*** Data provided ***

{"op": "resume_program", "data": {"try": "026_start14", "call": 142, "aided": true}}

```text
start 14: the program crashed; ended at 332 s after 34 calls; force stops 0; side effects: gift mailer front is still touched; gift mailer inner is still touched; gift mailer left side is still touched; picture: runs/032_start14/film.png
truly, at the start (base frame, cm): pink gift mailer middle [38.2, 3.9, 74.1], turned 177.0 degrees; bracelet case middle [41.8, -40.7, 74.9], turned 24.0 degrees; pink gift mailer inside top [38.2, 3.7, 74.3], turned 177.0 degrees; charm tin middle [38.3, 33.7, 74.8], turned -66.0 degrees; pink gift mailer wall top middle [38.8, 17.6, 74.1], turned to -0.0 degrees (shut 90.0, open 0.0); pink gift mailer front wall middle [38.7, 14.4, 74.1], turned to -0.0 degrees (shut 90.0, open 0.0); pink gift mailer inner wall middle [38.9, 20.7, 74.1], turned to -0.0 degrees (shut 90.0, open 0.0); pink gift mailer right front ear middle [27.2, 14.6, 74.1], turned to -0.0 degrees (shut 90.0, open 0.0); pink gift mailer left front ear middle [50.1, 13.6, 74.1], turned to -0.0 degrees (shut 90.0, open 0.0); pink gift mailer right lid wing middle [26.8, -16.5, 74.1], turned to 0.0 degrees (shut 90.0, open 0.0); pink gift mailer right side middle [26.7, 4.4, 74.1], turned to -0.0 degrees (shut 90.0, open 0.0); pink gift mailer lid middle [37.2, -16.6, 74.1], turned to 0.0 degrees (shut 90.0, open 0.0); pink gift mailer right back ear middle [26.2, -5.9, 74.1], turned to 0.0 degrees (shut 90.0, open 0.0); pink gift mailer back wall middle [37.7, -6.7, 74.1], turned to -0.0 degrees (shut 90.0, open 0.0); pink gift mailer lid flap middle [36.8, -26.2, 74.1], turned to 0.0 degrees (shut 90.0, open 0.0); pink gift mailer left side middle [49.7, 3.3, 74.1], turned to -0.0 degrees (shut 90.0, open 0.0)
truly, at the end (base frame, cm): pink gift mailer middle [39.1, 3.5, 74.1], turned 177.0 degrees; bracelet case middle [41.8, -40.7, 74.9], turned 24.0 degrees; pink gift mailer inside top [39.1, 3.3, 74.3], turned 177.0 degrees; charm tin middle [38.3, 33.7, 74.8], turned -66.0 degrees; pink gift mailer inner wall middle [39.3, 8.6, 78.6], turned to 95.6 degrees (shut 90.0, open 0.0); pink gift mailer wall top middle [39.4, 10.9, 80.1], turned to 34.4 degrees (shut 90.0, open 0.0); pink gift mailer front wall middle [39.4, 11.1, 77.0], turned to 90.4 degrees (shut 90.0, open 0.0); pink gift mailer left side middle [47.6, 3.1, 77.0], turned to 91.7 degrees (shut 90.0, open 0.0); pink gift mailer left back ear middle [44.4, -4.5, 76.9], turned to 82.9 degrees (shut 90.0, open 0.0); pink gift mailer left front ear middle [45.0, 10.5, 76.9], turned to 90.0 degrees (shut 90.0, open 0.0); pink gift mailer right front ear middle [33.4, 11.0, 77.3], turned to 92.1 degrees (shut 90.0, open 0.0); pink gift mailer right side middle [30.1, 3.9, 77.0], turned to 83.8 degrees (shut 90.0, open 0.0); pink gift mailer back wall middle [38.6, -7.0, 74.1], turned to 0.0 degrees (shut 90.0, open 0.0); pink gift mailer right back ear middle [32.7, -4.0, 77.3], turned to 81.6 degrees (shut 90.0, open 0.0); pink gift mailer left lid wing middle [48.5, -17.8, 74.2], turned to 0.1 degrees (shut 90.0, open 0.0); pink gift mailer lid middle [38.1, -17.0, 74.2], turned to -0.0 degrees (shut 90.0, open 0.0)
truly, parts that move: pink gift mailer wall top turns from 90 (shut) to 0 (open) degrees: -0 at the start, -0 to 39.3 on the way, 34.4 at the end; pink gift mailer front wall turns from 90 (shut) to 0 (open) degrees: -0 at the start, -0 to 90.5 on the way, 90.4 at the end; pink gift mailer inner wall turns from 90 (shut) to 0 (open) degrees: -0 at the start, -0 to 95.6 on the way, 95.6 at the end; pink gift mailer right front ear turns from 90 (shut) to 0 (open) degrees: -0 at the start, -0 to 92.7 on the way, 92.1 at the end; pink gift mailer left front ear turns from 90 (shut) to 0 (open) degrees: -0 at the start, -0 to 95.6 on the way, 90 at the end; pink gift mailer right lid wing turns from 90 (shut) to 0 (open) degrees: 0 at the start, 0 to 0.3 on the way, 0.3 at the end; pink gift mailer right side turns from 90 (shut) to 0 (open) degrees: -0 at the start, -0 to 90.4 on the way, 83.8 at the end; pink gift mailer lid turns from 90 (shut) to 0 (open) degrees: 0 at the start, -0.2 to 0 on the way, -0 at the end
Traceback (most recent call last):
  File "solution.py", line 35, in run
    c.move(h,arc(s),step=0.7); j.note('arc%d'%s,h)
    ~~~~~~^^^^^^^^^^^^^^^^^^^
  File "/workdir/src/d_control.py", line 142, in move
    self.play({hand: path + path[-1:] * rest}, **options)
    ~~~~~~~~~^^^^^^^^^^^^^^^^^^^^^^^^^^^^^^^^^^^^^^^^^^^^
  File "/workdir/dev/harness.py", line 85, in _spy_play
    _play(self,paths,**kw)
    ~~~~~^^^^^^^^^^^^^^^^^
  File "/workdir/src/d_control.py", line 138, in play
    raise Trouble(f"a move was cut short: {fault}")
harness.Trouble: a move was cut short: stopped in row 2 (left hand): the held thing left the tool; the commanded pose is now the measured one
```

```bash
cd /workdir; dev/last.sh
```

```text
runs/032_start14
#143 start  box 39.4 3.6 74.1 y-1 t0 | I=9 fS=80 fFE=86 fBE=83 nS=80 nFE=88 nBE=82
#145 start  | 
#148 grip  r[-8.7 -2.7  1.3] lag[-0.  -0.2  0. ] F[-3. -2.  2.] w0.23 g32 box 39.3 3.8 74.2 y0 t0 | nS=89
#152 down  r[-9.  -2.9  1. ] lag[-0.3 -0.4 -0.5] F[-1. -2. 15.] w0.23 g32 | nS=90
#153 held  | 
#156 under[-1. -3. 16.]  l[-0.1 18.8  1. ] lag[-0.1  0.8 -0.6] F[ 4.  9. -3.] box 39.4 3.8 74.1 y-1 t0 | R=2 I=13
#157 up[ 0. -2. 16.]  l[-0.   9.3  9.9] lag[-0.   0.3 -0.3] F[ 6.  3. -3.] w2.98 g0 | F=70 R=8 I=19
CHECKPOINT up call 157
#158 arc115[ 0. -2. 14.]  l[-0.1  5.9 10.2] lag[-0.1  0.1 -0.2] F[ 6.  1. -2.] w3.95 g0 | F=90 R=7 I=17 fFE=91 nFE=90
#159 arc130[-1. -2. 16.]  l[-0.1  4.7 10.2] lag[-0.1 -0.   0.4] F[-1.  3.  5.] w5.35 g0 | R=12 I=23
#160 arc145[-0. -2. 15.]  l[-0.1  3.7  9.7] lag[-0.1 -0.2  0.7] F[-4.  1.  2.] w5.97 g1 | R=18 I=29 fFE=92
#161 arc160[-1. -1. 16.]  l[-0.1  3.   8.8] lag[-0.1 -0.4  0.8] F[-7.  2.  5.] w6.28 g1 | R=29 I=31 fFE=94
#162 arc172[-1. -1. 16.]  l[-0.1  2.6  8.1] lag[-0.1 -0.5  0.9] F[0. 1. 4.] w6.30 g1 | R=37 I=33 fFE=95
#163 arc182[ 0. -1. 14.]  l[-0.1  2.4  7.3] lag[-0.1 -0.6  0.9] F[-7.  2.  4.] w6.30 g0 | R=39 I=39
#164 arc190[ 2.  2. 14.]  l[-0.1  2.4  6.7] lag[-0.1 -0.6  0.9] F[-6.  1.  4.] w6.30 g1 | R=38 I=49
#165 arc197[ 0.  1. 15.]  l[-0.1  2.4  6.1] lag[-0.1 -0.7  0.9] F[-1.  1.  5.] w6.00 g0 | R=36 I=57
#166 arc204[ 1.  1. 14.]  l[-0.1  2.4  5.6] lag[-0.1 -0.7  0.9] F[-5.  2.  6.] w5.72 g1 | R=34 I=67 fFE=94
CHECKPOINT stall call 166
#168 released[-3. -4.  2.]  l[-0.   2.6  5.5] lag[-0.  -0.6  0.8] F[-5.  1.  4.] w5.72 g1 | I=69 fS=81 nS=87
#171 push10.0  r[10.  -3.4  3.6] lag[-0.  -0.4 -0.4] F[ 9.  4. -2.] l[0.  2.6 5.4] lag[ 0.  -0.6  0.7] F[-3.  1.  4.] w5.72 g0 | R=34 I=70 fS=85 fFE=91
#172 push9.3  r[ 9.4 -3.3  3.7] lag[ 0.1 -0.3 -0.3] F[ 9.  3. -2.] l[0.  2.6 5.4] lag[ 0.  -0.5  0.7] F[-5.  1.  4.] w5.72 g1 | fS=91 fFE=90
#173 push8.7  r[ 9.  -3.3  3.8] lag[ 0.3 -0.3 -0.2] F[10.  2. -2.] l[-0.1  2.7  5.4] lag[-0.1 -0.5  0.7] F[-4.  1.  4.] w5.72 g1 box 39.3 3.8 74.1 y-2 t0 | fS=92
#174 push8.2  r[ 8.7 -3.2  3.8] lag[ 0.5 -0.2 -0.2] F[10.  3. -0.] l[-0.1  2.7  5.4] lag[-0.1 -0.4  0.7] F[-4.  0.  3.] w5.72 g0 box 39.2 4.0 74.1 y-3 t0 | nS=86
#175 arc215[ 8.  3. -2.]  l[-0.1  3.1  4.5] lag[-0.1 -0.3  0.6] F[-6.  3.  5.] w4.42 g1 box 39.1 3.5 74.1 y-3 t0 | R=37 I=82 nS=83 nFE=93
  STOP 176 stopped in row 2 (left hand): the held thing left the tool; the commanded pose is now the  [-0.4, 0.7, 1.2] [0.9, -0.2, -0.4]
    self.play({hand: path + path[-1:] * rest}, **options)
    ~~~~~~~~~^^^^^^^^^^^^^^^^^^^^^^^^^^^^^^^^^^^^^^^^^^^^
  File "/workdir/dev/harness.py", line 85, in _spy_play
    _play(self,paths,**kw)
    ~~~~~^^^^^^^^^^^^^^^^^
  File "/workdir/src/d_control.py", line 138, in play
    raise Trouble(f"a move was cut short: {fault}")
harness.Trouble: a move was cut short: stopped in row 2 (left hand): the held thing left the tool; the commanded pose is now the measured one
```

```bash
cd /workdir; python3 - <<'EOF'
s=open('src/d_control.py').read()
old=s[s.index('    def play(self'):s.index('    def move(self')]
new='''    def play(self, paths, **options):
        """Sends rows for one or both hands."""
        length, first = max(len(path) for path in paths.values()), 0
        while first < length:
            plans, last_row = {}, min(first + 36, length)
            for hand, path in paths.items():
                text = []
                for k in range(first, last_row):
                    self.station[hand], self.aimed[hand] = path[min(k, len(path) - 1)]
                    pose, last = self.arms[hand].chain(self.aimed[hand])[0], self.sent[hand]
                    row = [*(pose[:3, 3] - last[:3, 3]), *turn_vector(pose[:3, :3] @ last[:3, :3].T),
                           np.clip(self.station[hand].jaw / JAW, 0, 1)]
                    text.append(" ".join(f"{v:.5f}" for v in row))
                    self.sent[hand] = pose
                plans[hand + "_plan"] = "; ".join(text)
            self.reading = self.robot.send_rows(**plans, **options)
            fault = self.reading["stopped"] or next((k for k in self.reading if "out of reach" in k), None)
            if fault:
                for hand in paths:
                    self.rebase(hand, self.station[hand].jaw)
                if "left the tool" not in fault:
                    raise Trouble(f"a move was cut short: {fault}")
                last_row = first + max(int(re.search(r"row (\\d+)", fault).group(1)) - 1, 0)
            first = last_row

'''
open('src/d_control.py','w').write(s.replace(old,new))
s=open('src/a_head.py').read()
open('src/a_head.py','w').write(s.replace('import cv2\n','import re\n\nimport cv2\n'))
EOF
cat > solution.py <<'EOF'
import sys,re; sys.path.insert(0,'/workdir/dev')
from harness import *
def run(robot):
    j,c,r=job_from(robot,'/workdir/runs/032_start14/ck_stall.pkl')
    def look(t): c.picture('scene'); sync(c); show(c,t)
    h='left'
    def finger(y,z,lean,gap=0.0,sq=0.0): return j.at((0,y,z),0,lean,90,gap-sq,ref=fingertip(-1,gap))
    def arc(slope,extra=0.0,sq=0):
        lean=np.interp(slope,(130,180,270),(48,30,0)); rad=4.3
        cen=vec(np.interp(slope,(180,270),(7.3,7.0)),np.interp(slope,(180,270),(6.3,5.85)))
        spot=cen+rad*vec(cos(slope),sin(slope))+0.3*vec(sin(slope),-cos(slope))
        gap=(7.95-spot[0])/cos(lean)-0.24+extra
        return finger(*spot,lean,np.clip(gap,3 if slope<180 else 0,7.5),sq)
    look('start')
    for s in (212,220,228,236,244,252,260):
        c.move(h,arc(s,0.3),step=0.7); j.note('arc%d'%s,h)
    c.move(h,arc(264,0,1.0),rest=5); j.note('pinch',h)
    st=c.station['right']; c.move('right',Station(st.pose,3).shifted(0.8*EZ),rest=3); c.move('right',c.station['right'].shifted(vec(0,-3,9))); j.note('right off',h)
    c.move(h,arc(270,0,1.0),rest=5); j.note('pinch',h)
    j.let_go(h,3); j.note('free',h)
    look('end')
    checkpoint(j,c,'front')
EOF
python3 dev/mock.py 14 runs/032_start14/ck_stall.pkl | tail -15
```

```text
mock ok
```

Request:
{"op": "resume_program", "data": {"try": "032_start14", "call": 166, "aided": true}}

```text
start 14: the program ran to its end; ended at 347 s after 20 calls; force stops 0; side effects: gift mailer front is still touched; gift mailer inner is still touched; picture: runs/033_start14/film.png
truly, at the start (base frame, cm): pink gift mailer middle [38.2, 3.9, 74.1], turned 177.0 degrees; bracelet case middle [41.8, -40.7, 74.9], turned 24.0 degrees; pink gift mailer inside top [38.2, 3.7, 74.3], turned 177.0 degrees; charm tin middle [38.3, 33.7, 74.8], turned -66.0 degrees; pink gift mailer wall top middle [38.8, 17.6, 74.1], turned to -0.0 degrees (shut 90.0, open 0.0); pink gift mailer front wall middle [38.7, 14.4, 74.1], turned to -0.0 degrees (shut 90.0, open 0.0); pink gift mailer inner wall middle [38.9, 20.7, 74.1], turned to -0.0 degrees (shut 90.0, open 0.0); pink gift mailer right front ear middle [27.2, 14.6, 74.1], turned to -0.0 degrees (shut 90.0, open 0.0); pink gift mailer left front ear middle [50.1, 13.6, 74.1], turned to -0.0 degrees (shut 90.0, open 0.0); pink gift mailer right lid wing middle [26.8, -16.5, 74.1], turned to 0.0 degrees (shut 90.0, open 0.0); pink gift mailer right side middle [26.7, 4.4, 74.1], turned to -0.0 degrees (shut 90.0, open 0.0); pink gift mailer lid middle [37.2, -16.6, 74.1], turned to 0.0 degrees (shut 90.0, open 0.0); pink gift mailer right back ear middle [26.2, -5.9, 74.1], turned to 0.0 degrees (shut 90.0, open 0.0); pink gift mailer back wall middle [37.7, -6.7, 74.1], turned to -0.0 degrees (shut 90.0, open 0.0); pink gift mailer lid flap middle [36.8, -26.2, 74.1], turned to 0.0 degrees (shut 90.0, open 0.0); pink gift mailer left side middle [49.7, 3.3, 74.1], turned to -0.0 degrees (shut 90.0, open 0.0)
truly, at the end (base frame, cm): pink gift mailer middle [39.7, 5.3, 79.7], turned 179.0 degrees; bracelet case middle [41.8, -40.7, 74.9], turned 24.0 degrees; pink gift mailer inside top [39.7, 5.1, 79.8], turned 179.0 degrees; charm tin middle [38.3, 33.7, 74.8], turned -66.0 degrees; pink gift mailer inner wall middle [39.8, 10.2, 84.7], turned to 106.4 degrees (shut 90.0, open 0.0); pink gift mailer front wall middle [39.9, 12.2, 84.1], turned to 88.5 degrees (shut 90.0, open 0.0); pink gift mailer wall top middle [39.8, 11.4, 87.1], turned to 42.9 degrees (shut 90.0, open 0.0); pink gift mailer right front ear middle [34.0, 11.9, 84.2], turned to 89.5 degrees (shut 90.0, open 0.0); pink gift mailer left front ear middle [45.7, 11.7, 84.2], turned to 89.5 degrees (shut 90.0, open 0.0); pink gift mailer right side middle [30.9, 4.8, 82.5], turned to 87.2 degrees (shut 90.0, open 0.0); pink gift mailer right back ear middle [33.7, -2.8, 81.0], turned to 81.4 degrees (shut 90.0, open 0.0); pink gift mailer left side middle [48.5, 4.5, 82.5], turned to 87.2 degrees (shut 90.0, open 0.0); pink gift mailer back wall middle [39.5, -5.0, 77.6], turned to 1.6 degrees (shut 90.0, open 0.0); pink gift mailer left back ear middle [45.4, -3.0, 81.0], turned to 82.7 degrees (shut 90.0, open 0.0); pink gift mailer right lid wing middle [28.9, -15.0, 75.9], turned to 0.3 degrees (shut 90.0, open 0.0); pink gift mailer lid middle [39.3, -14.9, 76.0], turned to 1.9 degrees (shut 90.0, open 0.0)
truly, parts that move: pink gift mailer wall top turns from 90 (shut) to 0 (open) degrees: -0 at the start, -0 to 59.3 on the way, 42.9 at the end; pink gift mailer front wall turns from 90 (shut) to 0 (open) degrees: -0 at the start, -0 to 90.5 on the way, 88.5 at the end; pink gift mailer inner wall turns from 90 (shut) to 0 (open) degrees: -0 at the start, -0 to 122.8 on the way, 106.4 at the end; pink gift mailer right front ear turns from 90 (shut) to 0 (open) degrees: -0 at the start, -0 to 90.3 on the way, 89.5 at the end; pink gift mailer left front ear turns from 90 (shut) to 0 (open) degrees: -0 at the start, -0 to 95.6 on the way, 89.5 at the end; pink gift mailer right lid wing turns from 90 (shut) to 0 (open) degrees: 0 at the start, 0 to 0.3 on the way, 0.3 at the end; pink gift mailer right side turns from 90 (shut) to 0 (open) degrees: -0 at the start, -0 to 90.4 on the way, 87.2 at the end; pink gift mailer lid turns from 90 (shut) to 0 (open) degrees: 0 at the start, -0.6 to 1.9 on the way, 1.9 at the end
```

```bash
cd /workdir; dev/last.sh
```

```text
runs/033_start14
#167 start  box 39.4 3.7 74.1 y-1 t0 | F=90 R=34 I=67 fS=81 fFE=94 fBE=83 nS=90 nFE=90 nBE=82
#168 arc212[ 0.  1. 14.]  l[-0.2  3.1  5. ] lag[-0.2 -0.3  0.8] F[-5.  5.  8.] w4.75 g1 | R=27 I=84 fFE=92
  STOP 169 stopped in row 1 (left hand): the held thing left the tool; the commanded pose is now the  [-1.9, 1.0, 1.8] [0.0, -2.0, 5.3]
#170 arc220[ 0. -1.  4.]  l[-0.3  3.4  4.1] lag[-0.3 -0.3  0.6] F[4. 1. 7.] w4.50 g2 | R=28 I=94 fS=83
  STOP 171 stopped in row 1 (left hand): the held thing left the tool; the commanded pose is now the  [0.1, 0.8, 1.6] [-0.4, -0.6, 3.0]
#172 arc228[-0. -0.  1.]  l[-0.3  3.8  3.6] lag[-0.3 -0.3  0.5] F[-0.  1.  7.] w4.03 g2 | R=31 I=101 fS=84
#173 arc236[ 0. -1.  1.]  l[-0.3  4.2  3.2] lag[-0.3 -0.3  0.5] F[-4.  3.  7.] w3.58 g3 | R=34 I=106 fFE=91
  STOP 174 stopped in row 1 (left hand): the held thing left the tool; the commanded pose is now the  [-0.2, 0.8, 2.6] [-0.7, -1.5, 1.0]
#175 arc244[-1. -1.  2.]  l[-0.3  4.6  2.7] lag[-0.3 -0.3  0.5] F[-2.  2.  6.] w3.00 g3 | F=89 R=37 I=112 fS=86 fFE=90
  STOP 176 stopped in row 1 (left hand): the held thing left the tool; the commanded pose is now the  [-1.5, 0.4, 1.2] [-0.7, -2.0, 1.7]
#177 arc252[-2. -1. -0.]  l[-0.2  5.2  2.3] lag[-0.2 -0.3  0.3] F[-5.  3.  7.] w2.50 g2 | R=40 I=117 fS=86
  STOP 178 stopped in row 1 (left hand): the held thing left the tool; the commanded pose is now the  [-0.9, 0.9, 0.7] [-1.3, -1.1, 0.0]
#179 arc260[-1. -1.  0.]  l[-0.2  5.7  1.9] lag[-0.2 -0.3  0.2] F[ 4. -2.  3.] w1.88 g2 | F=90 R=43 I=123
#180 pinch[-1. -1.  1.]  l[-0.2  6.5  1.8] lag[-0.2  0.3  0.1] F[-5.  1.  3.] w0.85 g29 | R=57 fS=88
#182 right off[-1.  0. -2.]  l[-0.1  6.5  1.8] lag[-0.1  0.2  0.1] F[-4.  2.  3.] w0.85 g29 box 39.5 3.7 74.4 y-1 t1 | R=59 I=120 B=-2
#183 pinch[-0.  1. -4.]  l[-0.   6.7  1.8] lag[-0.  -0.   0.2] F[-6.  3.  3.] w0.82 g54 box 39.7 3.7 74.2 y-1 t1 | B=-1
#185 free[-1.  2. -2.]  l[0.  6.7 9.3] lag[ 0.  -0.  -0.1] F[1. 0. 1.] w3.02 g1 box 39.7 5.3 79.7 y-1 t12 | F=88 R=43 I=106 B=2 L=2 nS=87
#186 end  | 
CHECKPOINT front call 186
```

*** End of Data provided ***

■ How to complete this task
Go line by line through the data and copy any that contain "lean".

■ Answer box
    def finger(y,z,lean,gap=0.0,sq=0.0): return j.at((0,y,z),0,lean,90,gap-sq,ref=fingertip(-1,gap))
        lean=np.interp(slope,(130,180,270),(48,30,0)); rad=4.3
        gap=(7.95-spot[0])/cos(lean)-0.24+extra
        return finger(*spot,lean,np.clip(gap,3 if slope<180 else 0,7.5),sq)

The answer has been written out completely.